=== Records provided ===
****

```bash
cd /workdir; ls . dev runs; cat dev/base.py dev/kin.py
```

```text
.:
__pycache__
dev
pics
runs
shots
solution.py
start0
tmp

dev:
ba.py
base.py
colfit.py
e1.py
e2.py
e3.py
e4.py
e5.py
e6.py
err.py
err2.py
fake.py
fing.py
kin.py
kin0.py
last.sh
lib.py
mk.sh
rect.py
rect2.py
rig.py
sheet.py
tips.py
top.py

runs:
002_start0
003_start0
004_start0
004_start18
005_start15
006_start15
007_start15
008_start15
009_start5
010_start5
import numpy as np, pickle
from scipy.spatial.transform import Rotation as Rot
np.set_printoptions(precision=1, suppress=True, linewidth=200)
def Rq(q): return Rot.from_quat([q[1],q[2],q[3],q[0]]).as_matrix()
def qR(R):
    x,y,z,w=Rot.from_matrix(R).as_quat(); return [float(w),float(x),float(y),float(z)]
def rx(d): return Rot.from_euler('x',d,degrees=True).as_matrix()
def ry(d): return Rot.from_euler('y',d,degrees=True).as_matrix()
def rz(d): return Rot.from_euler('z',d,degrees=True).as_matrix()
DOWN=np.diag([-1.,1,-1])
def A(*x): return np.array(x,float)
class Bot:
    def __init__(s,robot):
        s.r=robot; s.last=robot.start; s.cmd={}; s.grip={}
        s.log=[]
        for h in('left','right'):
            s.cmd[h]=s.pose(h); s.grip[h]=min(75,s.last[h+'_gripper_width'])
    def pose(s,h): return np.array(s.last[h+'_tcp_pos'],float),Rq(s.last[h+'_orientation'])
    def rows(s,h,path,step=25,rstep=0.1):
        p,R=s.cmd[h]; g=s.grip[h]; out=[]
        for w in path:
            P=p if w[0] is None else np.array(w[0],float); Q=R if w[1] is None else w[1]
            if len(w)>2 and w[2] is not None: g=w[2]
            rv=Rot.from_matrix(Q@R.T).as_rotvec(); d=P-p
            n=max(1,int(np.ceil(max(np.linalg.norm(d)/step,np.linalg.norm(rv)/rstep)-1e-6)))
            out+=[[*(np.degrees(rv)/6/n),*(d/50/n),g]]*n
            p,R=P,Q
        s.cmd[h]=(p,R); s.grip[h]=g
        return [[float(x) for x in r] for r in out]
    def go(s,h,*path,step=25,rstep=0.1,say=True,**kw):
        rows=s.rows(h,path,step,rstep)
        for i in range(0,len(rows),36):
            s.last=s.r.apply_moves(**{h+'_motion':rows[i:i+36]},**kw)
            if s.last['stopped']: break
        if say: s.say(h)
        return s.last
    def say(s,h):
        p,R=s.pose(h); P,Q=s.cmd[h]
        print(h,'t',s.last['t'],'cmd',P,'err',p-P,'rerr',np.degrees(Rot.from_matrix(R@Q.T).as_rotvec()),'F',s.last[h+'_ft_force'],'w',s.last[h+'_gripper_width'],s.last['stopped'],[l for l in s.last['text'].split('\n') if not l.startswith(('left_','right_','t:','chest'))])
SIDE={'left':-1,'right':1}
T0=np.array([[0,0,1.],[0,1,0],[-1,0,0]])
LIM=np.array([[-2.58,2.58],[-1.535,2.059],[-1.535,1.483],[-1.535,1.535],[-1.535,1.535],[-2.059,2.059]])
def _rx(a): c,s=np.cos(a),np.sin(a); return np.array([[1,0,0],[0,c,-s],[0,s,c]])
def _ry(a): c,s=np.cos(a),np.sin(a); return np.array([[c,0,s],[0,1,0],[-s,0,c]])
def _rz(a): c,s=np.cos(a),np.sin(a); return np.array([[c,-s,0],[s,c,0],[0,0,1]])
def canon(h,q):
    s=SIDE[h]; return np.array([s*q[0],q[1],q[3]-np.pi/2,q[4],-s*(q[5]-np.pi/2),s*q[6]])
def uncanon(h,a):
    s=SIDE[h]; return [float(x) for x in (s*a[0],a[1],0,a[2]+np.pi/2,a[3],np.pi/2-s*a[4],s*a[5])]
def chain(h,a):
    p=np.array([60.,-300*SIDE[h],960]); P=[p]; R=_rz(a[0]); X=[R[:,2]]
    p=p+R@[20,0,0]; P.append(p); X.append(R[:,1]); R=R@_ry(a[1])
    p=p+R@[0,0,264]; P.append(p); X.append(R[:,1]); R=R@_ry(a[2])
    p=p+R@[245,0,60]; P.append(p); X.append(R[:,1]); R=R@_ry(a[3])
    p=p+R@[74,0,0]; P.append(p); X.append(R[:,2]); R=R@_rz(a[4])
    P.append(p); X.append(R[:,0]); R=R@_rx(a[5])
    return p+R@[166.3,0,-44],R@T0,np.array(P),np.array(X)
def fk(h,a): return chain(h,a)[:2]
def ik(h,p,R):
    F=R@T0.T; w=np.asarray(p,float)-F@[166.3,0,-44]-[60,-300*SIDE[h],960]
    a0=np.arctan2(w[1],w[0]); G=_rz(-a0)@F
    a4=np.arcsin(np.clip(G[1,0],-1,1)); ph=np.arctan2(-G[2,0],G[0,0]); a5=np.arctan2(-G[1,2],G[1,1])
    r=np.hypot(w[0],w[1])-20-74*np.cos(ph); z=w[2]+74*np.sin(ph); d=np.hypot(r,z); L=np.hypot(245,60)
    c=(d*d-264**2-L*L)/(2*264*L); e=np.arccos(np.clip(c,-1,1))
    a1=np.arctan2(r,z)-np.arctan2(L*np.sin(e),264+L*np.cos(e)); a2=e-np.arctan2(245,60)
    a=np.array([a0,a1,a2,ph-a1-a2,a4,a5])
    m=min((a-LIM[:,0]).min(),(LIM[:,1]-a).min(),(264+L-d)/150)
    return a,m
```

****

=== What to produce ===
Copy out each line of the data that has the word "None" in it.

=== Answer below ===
            P=p if w[0] is None else np.array(w[0],float); Q=R if w[1] is None else w[1]
            if len(w)>2 and w[2] is not None: g=w[2]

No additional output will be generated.